As the market changes, people’s stock investing behavior also changes. This is also true about stock options trading strategies. Some investors categorize option trading strategies as bullish, bearish, and neutral strategies.
When the stock prices are rising, the market is referred to as bullish. Some options strategies for bullish markets include the long call, bull call spread, call back spread, covered call, and protective put.
The call back spread strategy has unlimited rewards with limited risk. The call back spread is selling at least one call at a low strike price and buying more calls at a higher strike price.
A protective put is also called a put hedge. This strategy is a way to protect the investor’s stocks from declining prices by buying puts to cover their shares. A covered call is writing calls for stocks that the investor owns.

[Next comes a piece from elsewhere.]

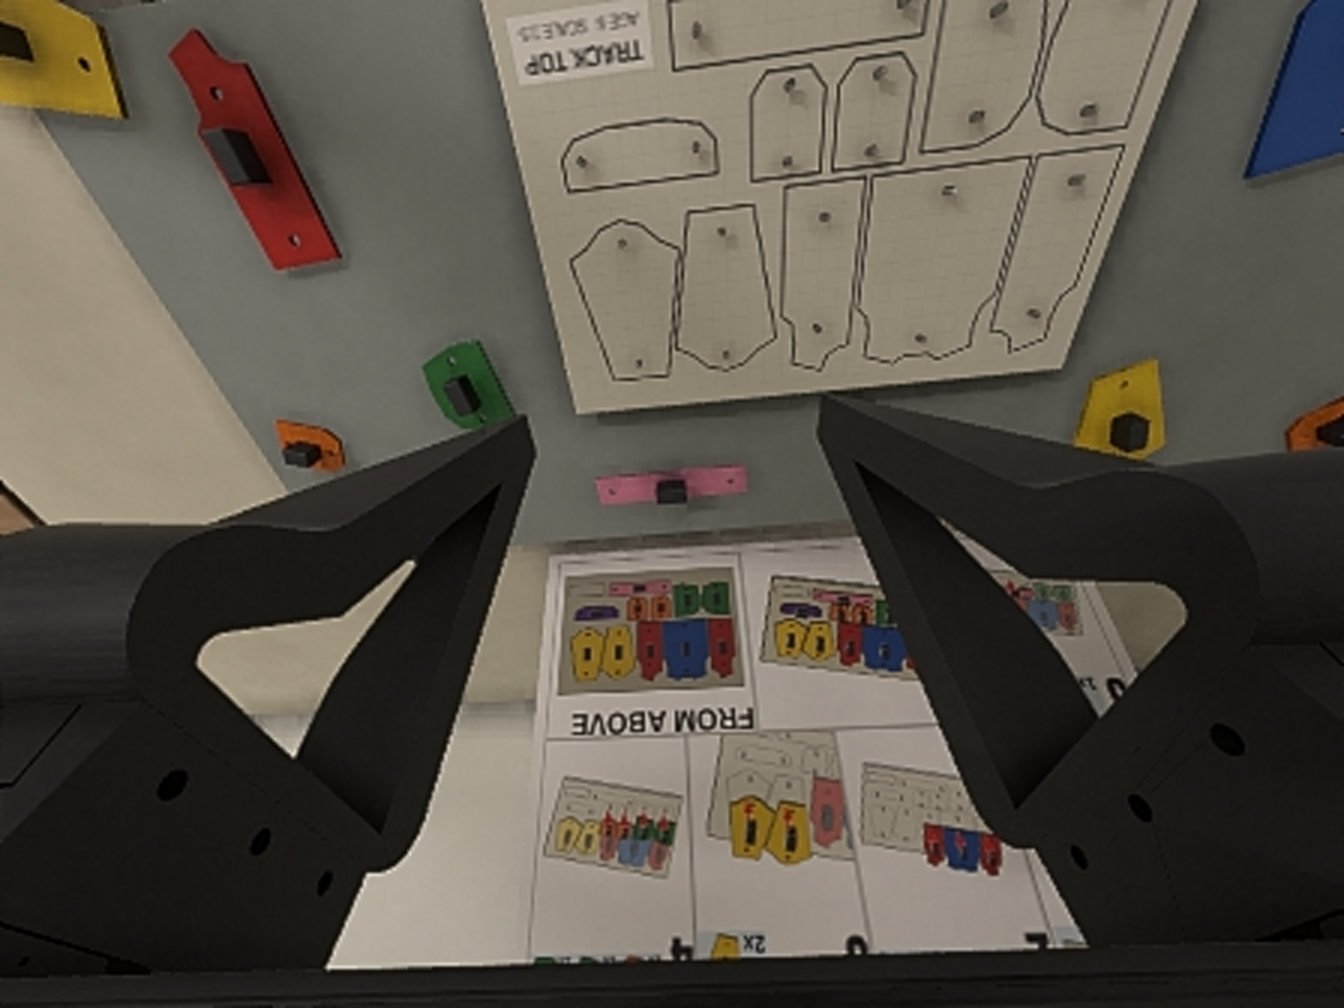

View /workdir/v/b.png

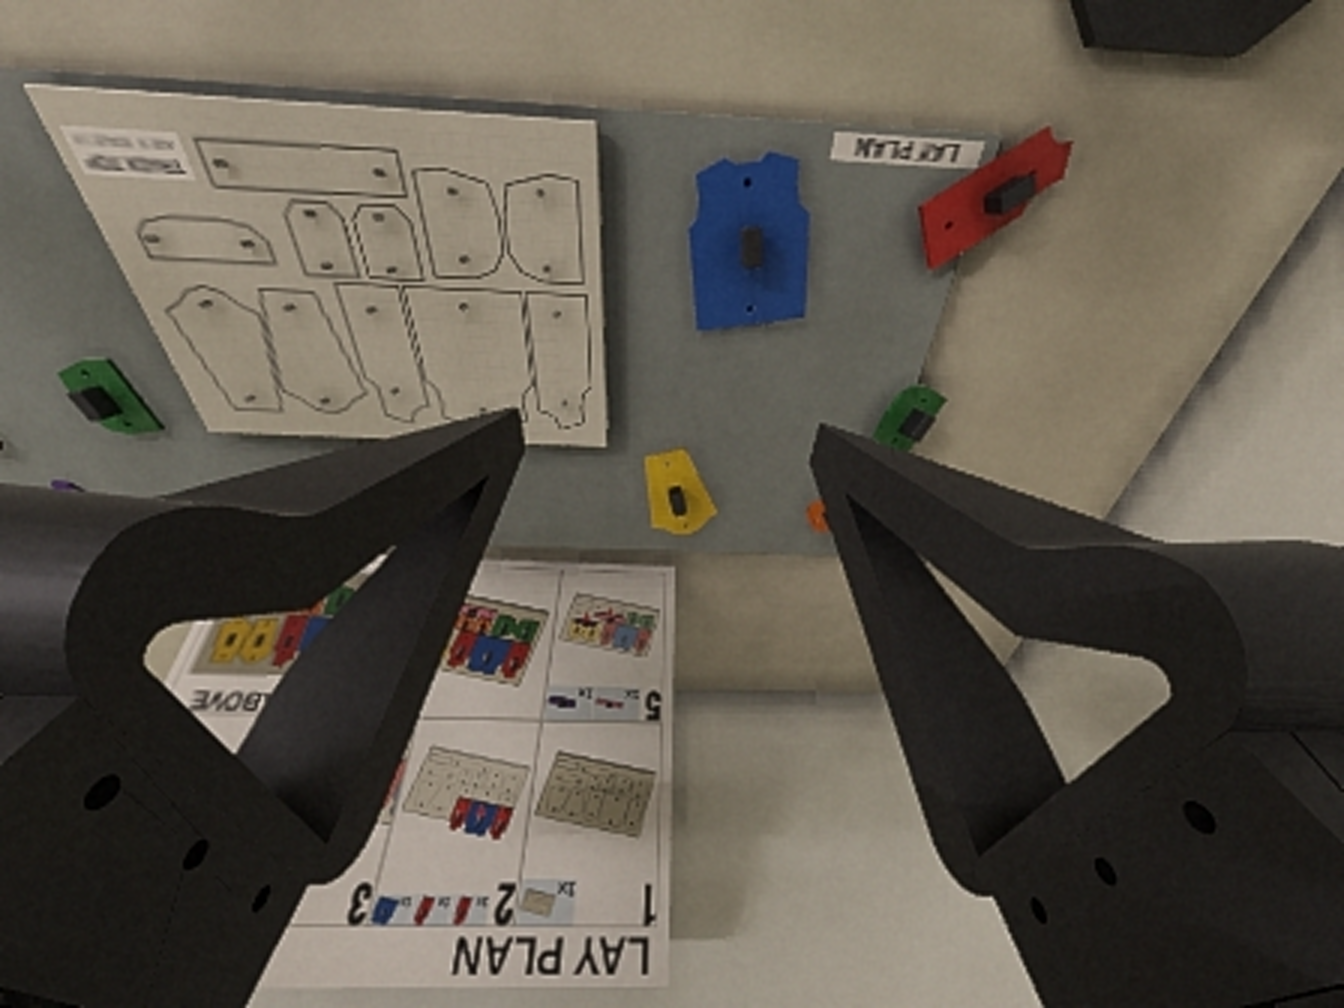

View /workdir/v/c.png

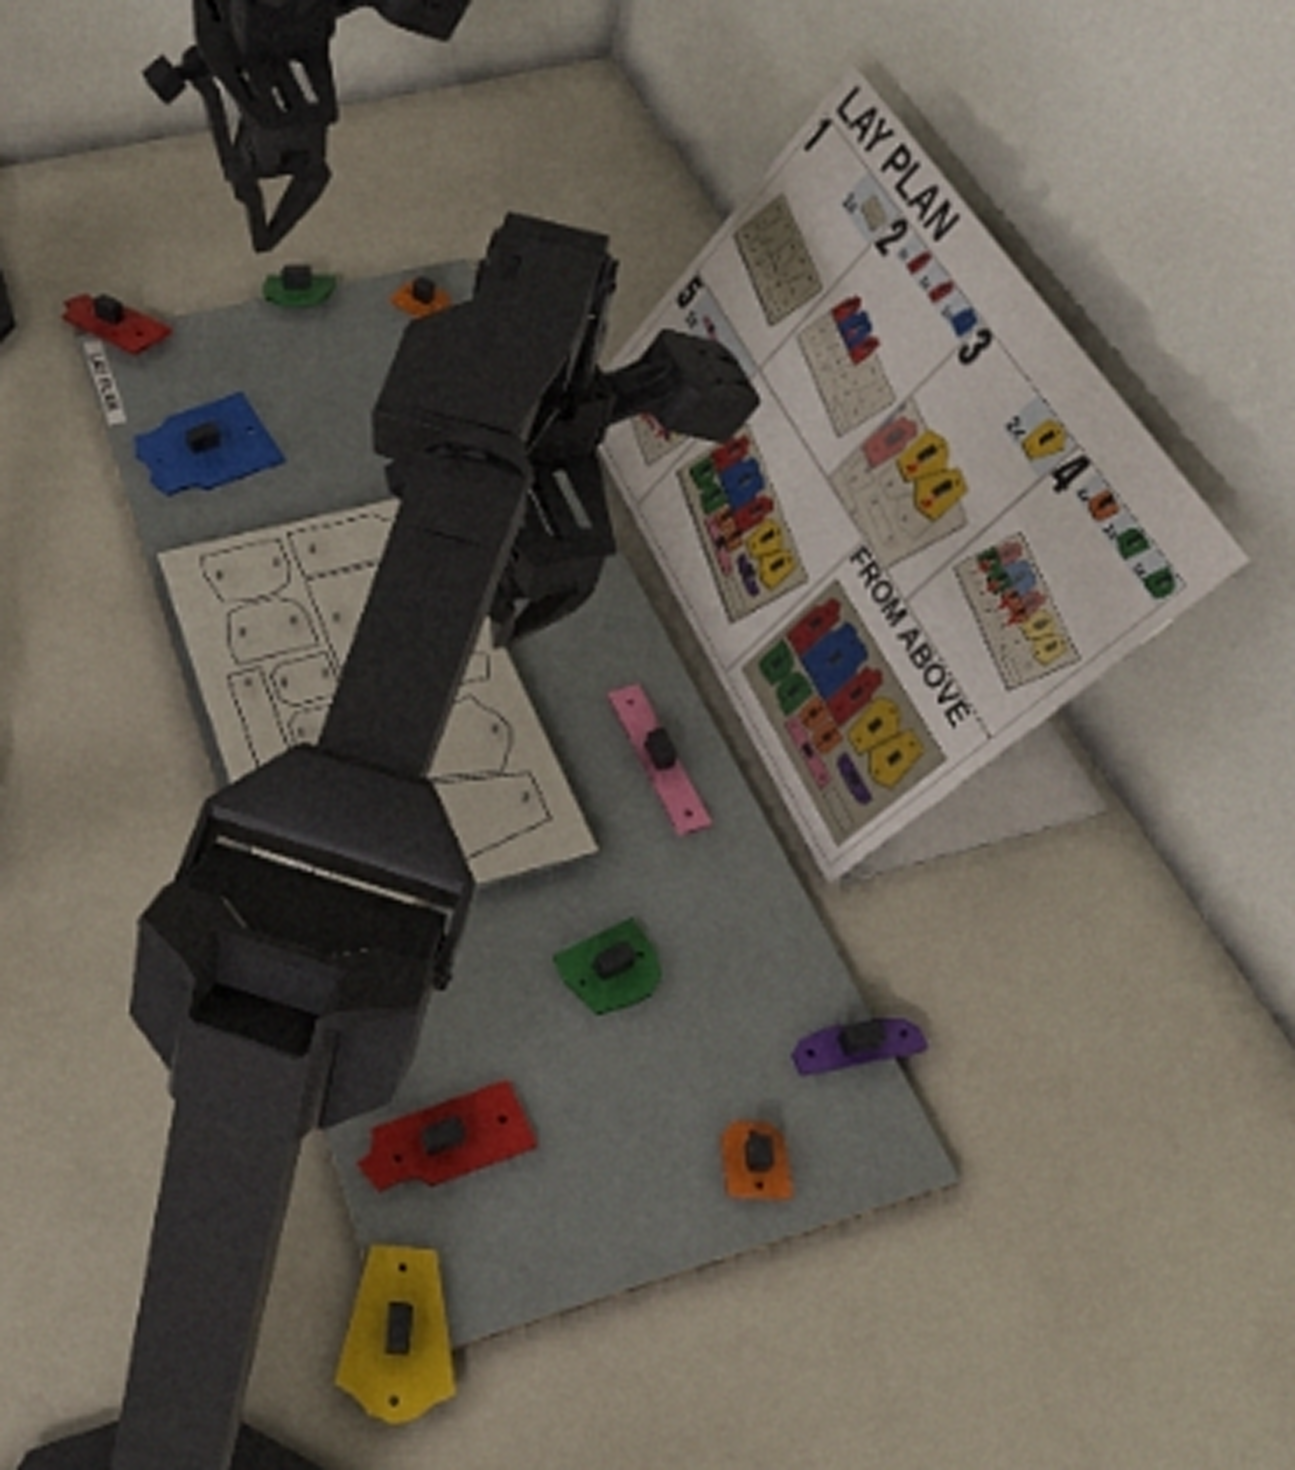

The long call is often considered the most basic options trading strategy. Selling naked puts is common for investors who want to buy the stock for their portfolios at the strike price.
A market with stocks that are decreasing in value is described as bearish. Options strategies for bearish markets include a bear put spread, bear call spread, long put, and put back spread. The bear put spread and bear call spread are two low risk, low reward strategies when the underlying is expected to decline.
Writing a naked call is a more risky bearish trading strategy. An investor selling a naked call doesn’t own the underlying stock. The investor is expecting the stock to decrease or remain the same. If the investor is wrong and the stock price rises, the naked call strategy could have unlimited risk.
Neutral trading strategies can be for investors who prefer limited risk with limited rewards. Some neutral strategies are designed to make the most of a relatively stable value of the underlying asset. These strategies can also be used to make a profit from underpriced or overpriced options.
Examples of neutral options strategies include the butterfly, conversion, condor, long straddle, short straddle, long strangle, and short strangle. The conversion strategy is used by floor traders to profit from overpriced options.
The butterfly spread is a strategy with limited risk and rewards. The butterfly strategy can be used with all calls or all puts with the same expiry and for the same underlying asset. This strategy entails selling or writing two options at the middle strike price and buying two options. The options to be bought are at the higher and lower strike prices.
The condor strategy is similar to the butterfly except the options used are spread over four strike prices instead of three. The straddle and strangle options strategies are used by aggressive investors when the underlying is expected to remain relatively stable in value.